Un bon roman policier qu’on commence et qu’on ne peut alors plus lâcher ? Oui, Ragdoll en est un ! Le titre, intrigant s’il en est, laisse avant tout présager du mystère. Une « poupée de chiffon », drôle de façon de nommer l’horreur à laquelle sont confrontés les enquêteurs dans ce roman. Une mise en scène à la Hannibal – je pense surtout à l’esthétique très poussée de la série TV – et le malaise qui va avec ! En même temps, une atmosphère proche des romans de Sire Cédric, en particulier son dernier (Du feu de l’enfer). Et des enquêteurs à forte personnalité comme savent le faire les britanniques (pour n’en citer que quelques-uns : Elly Griffiths et Tania Carver). Ce que j’ai aimé en particulier dans ce livre, c’est la psychologie complexe des personnages, qu’ils soient les policiers, les enquêteurs, les potentielles victimes, les journalistes… Daniel Cole rend compte de tout un monde, de toute la progression de l’enquête, de ses aléas.
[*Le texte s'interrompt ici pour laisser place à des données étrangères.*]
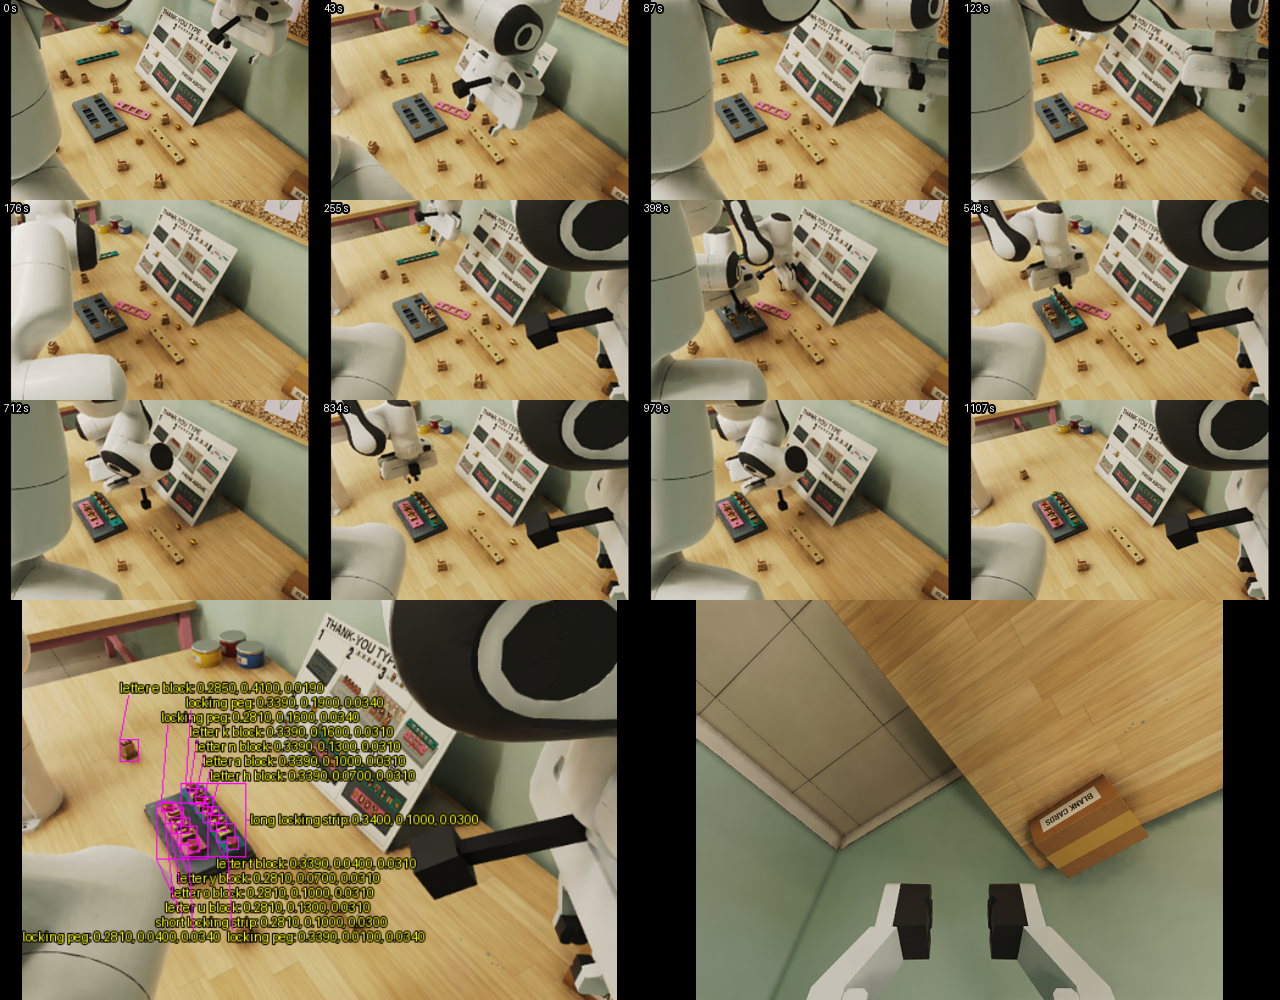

Il montre avec beaucoup de précision les obstacles auxquels font face les enquêteurs, en particulier l’acharnement des médias à divulguer des informations même sensibles… Le tout avec l’ombre d’un tueur omniscient et on ne peut plus mystérieux, dont l’identité ne sera jamais soupçonnée. Daniel Cole sait maintenir le suspense tout en offrant une histoire riche en détails. Tous les personnages ont leur part d’obscurité et de mystère. En particulier Wolf, bien sûr, à la fois enquêteur et victime, avec un passé sombre et pesant (en même temps, on n’attendrait pas mieux d’un personnage qui s’appelle Fawkes… comme Guy Fawkes). Mais j’avoue avoir beaucoup aimé Baxter, pour son caractère. Elle mène la barque du début à la fin, représente une forme de stabilité dans la tempête, tout en semblant capable de tout. A noter également, la grande subtilité dont fait preuve Daniel Cole : pas de massacres gratuits, de scènes qui donnent la nausée, de voyeurisme malsain… Tout est précis, calculé, mesuré, un travail de maître. En bref, Ragdoll, c’est un roman complètement addictif, qui empêche de dormir tant qu’on ne l’a pas fini. Il nous plonge dans un univers à la fois réaliste et fantasmatique, particulièrement sombre et angoissant, tout en étant ancré dans un contexte connu. Un excellentissime roman policier à lire tranquille, entre deux cours, à la pause repas, le soir dans son lit, dans le train ou dans l’avion, sur la plage, en terrasse, partout !

« Si vous avez aimé SEVEN , vous adorerez Ragdoll » (MJ Arlidge, auteur d’Am Stram Gram) et j’approuve !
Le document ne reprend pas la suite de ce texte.